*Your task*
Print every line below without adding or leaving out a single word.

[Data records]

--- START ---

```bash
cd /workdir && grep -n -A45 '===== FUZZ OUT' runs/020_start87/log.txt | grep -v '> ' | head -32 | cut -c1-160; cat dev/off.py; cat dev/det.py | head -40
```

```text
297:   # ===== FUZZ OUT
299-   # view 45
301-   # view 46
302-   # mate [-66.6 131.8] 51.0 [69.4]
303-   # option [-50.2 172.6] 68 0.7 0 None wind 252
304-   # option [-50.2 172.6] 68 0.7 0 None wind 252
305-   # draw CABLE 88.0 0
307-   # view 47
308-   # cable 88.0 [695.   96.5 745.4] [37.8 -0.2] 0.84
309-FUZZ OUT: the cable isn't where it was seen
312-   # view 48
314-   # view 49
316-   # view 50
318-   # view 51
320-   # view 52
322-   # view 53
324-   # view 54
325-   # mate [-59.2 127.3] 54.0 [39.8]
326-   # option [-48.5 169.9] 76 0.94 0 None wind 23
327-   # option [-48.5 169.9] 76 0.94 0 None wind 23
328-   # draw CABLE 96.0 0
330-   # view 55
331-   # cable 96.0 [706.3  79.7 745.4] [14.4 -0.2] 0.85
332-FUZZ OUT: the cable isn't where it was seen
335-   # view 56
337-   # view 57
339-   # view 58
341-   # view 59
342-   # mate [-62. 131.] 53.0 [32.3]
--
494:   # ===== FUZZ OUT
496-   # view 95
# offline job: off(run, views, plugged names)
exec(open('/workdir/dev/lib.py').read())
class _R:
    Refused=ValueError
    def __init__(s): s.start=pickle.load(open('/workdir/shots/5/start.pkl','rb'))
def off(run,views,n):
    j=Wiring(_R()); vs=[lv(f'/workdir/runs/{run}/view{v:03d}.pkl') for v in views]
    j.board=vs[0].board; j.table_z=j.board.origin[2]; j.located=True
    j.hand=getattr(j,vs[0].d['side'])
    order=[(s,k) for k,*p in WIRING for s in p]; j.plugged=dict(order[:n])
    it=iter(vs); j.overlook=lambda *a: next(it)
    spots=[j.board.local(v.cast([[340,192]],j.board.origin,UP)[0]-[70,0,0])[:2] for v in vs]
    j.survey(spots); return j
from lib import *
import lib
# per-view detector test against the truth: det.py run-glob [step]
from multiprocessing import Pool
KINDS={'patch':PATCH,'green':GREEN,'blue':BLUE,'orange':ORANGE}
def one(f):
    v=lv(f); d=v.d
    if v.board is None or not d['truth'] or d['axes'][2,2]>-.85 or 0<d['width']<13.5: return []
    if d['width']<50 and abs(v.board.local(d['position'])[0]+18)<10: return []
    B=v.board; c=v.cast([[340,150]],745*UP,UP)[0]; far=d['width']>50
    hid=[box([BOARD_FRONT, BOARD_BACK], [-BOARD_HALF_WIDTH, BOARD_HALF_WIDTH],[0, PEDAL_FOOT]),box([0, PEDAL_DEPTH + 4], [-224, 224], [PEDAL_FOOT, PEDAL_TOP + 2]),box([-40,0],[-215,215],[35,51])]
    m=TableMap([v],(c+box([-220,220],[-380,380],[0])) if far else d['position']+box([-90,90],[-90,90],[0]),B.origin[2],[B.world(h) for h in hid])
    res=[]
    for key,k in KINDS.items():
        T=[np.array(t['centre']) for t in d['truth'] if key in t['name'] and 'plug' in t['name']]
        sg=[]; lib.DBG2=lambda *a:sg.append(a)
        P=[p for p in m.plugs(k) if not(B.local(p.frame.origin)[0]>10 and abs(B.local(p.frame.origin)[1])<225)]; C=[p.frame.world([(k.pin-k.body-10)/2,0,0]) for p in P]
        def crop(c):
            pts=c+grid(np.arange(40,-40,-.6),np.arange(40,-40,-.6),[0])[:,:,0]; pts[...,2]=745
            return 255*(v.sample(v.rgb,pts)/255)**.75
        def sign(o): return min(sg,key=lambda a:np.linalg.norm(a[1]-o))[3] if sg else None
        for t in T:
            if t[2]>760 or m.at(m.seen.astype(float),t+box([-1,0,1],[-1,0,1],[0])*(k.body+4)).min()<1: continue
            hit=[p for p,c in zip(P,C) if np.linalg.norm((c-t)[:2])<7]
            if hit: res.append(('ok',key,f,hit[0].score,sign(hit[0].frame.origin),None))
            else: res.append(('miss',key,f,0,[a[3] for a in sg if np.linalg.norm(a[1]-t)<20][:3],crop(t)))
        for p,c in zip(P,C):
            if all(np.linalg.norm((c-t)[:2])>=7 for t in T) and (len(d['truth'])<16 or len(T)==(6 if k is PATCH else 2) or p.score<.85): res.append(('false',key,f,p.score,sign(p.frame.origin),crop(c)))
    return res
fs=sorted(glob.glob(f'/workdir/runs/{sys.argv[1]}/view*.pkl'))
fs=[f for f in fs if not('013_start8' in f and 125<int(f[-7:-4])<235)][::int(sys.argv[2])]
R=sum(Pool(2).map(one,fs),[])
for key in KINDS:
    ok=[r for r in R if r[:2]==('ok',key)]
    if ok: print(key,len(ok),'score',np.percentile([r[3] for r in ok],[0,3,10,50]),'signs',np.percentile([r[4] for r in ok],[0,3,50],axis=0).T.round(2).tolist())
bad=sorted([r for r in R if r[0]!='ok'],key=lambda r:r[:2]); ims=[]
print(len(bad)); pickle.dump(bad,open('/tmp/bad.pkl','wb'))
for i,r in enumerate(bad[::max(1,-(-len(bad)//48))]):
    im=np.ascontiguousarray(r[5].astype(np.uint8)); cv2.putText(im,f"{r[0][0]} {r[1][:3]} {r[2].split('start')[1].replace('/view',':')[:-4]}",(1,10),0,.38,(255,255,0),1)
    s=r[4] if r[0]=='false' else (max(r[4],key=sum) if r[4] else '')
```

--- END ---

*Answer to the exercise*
```bash
cd /workdir && grep -n -A45 '===== FUZZ OUT' runs/020_start87/log.txt | grep -v '> ' | head -32 | cut -c1-160; cat dev/off.py; cat dev/det.py | head -40
```

```text
297:   # ===== FUZZ OUT
299-   # view 45
301-   # view 46
302-   # mate [-66.6 131.8] 51.0 [69.4]
303-   # option [-50.2 172.6] 68 0.7 0 None wind 252
304-   # option [-50.2 172.6] 68 0.7 0 None wind 252
305-   # draw CABLE 88.0 0
307-   # view 47
308-   # cable 88.0 [695.   96.5 745.4] [37.8 -0.2] 0.84
309-FUZZ OUT: the cable isn't where it was seen
312-   # view 48
314-   # view 49
316-   # view 50
318-   # view 51
320-   # view 52
322-   # view 53
324-   # view 54
325-   # mate [-59.2 127.3] 54.0 [39.8]
326-   # option [-48.5 169.9] 76 0.94 0 None wind 23
327-   # option [-48.5 169.9] 76 0.94 0 None wind 23
328-   # draw CABLE 96.0 0
330-   # view 55
331-   # cable 96.0 [706.3  79.7 745.4] [14.4 -0.2] 0.85
332-FUZZ OUT: the cable isn't where it was seen
335-   # view 56
337-   # view 57
339-   # view 58
341-   # view 59
342-   # mate [-62. 131.] 53.0 [32.3]
--
494:   # ===== FUZZ OUT
496-   # view 95
# offline job: off(run, views, plugged names)
exec(open('/workdir/dev/lib.py').read())
class _R:
    Refused=ValueError
    def __init__(s): s.start=pickle.load(open('/workdir/shots/5/start.pkl','rb'))
def off(run,views,n):
    j=Wiring(_R()); vs=[lv(f'/workdir/runs/{run}/view{v:03d}.pkl') for v in views]
    j.board=vs[0].board; j.table_z=j.board.origin[2]; j.located=True
    j.hand=getattr(j,vs[0].d['side'])
    order=[(s,k) for k,*p in WIRING for s in p]; j.plugged=dict(order[:n])
    it=iter(vs); j.overlook=lambda *a: next(it)
    spots=[j.board.local(v.cast([[340,192]],j.board.origin,UP)[0]-[70,0,0])[:2] for v in vs]
    j.survey(spots); return j
from lib import *
import lib
# per-view detector test against the truth: det.py run-glob [step]
from multiprocessing import Pool
KINDS={'patch':PATCH,'green':GREEN,'blue':BLUE,'orange':ORANGE}
def one(f):
    v=lv(f); d=v.d
    if v.board is None or not d['truth'] or d['axes'][2,2]>-.85 or 0<d['width']<13.5: return []
    if d['width']<50 and abs(v.board.local(d['position'])[0]+18)<10: return []
    B=v.board; c=v.cast([[340,150]],745*UP,UP)[0]; far=d['width']>50
    hid=[box([BOARD_FRONT, BOARD_BACK], [-BOARD_HALF_WIDTH, BOARD_HALF_WIDTH],[0, PEDAL_FOOT]),box([0, PEDAL_DEPTH + 4], [-224, 224], [PEDAL_FOOT, PEDAL_TOP + 2]),box([-40,0],[-215,215],[35,51])]
    m=TableMap([v],(c+box([-220,220],[-380,380],[0])) if far else d['position']+box([-90,90],[-90,90],[0]),B.origin[2],[B.world(h) for h in hid])
    res=[]
    for key,k in KINDS.items():
        T=[np.array(t['centre']) for t in d['truth'] if key in t['name'] and 'plug' in t['name']]
        sg=[]; lib.DBG2=lambda *a:sg.append(a)
        P=[p for p in m.plugs(k) if not(B.local(p.frame.origin)[0]>10 and abs(B.local(p.frame.origin)[1])<225)]; C=[p.frame.world([(k.pin-k.body-10)/2,0,0]) for p in P]
        def crop(c):
            pts=c+grid(np.arange(40,-40,-.6),np.arange(40,-40,-.6),[0])[:,:,0]; pts[...,2]=745
            return 255*(v.sample(v.rgb,pts)/255)**.75
        def sign(o): return min(sg,key=lambda a:np.linalg.norm(a[1]-o))[3] if sg else None
        for t in T:
            if t[2]>760 or m.at(m.seen.astype(float),t+box([-1,0,1],[-1,0,1],[0])*(k.body+4)).min()<1: continue
            hit=[p for p,c in zip(P,C) if np.linalg.norm((c-t)[:2])<7]
            if hit: res.append(('ok',key,f,hit[0].score,sign(hit[0].frame.origin),None))
            else: res.append(('miss',key,f,0,[a[3] for a in sg if np.linalg.norm(a[1]-t)<20][:3],crop(t)))
        for p,c in zip(P,C):
            if all(np.linalg.norm((c-t)[:2])>=7 for t in T) and (len(d['truth'])<16 or len(T)==(6 if k is PATCH else 2) or p.score<.85): res.append(('false',key,f,p.score,sign(p.frame.origin),crop(c)))
    return res
fs=sorted(glob.glob(f'/workdir/runs/{sys.argv[1]}/view*.pkl'))
fs=[f for f in fs if not('013_start8' in f and 125<int(f[-7:-4])<235)][::int(sys.argv[2])]
R=sum(Pool(2).map(one,fs),[])
for key in KINDS:
    ok=[r for r in R if r[:2]==('ok',key)]
    if ok: print(key,len(ok),'score',np.percentile([r[3] for r in ok],[0,3,10,50]),'signs',np.percentile([r[4] for r in ok],[0,3,50],axis=0).T.round(2).tolist())
bad=sorted([r for r in R if r[0]!='ok'],key=lambda r:r[:2]); ims=[]
print(len(bad)); pickle.dump(bad,open('/tmp/bad.pkl','wb'))
for i,r in enumerate(bad[::max(1,-(-len(bad)//48))]):
    im=np.ascontiguousarray(r[5].astype(np.uint8)); cv2.putText(im,f"{r[0][0]} {r[1][:3]} {r[2].split('start')[1].replace('/view',':')[:-4]}",(1,10),0,.38,(255,255,0),1)
    s=r[4] if r[0]=='false' else (max(r[4],key=sum) if r[4] else '')
```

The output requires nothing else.